Una vita tra belle donne, lusso, vestaglie in seta, joie de vivre e nessun pregiudizio. Diciamo addio a Hugh Hefner, storico fondatore della rivista Playboy

A 91 anni ci lascia l’ennesima icona di quello che possiamo considerare, un mondo moderno: Hugh Hefner, l’antesignano di quel femminismo prezzemolino che spunta dalle pagine delle riviste femminili a tutto girls power, attivismo e nails art in salsa trend di moda. È morto per cause naturali il creatore della rivista americana Playboy – marchio riconoscibile in tutto il mondo – che dal 1953 si è fatto espressione della rivoluzione sessuale in atto in occidente. Con le sue conigliette, la vestaglia in seta e la pipa – con cui si faceva immortalare all’interno della leggendaria Playboy Mansion – le inseparabili mogli, modelle, attrici hollywoodiane portate in copertina e le innumerevoli fidanzate, ha combattuto il puritanesimo americano, influenzando per sempre, la cultura e lo stile di vita di uomini e donne.

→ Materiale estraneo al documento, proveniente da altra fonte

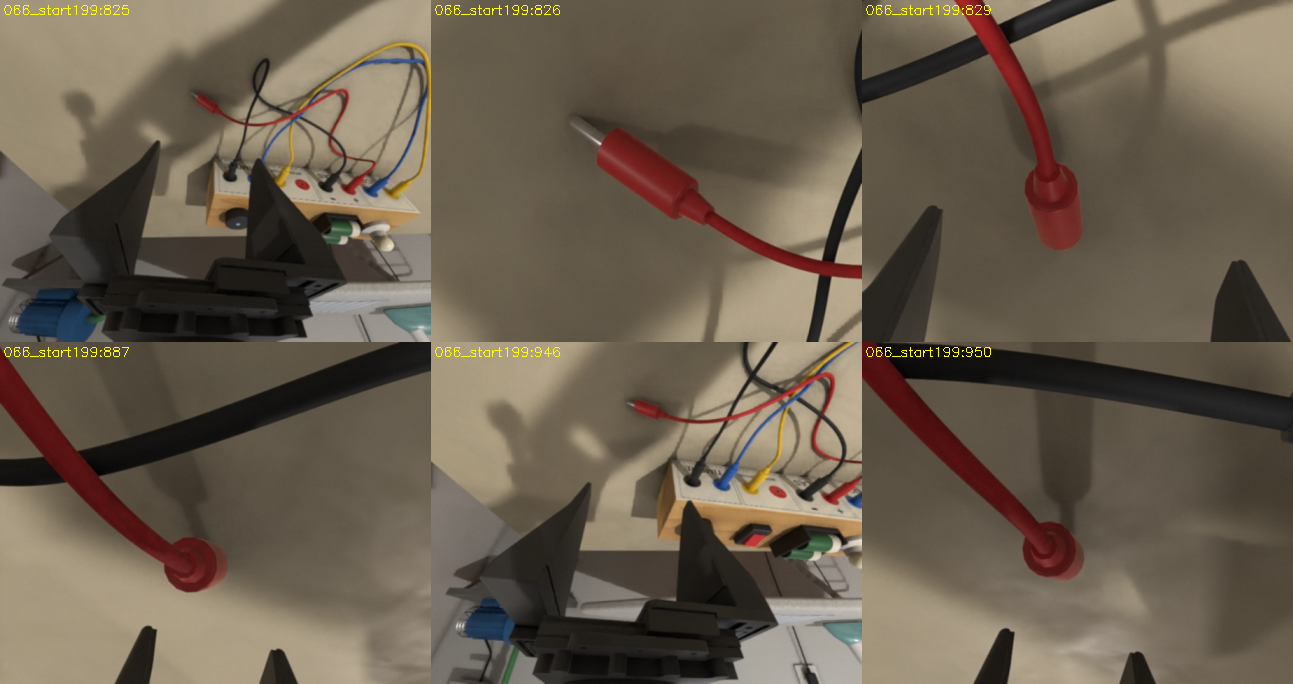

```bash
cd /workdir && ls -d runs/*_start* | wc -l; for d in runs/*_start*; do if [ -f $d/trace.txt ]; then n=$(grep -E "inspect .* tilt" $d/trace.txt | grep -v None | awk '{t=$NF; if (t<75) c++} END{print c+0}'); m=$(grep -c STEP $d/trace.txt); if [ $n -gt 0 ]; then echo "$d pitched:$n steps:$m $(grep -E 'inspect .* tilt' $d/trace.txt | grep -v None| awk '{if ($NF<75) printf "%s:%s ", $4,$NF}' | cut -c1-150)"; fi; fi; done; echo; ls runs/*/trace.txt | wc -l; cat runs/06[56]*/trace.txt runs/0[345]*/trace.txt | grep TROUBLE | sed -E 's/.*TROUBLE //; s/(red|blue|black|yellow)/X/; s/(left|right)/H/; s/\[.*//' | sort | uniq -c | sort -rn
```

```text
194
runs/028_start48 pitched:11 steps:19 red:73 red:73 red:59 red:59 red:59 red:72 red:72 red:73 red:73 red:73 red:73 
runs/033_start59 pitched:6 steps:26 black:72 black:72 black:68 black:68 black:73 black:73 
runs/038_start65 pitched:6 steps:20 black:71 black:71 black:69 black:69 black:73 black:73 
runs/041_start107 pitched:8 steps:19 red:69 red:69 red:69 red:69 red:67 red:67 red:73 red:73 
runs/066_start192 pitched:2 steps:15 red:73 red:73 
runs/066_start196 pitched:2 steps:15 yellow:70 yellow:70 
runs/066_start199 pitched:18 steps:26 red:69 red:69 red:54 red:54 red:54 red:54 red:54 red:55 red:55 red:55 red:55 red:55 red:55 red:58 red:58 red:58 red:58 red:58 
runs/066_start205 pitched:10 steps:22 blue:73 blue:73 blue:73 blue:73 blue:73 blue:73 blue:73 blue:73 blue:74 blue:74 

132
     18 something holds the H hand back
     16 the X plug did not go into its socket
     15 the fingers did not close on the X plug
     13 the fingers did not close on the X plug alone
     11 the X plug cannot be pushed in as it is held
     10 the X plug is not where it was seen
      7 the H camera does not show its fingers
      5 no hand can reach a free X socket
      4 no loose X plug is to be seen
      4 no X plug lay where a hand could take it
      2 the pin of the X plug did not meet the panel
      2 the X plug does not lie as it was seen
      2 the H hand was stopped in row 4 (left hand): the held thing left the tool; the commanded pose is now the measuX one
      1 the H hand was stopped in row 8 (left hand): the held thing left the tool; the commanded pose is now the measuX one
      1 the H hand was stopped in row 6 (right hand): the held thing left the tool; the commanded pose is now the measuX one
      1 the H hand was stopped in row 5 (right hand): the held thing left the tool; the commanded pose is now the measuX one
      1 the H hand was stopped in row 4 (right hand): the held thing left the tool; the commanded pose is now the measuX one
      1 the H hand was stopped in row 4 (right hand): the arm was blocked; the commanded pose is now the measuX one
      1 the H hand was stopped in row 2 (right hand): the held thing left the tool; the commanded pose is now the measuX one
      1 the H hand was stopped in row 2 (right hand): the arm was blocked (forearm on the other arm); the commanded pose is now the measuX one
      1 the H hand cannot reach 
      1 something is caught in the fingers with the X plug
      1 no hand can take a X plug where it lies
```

Ripercorriamo la vita di Hefner con le sue 10 migliori citazioni:

Il movimento femminista

1_ Il movimento femminista, figlio della rivoluzione sessuale di cui Playboy è stato parte integrante, a un certo punto si è confuso le idee pensando che liberazione sessuale ed emancipazione della donna fossero due idee in conflitto tra loro. Una follia oggi professata solo da una minuscola fetta, antistorica e anti-Playboy, del femminismo. Che si rifiuta di ammettere che la prima beneficiaria della nostra rivoluzione è stata la donna, storicamente cittadina di serie B anche a letto. 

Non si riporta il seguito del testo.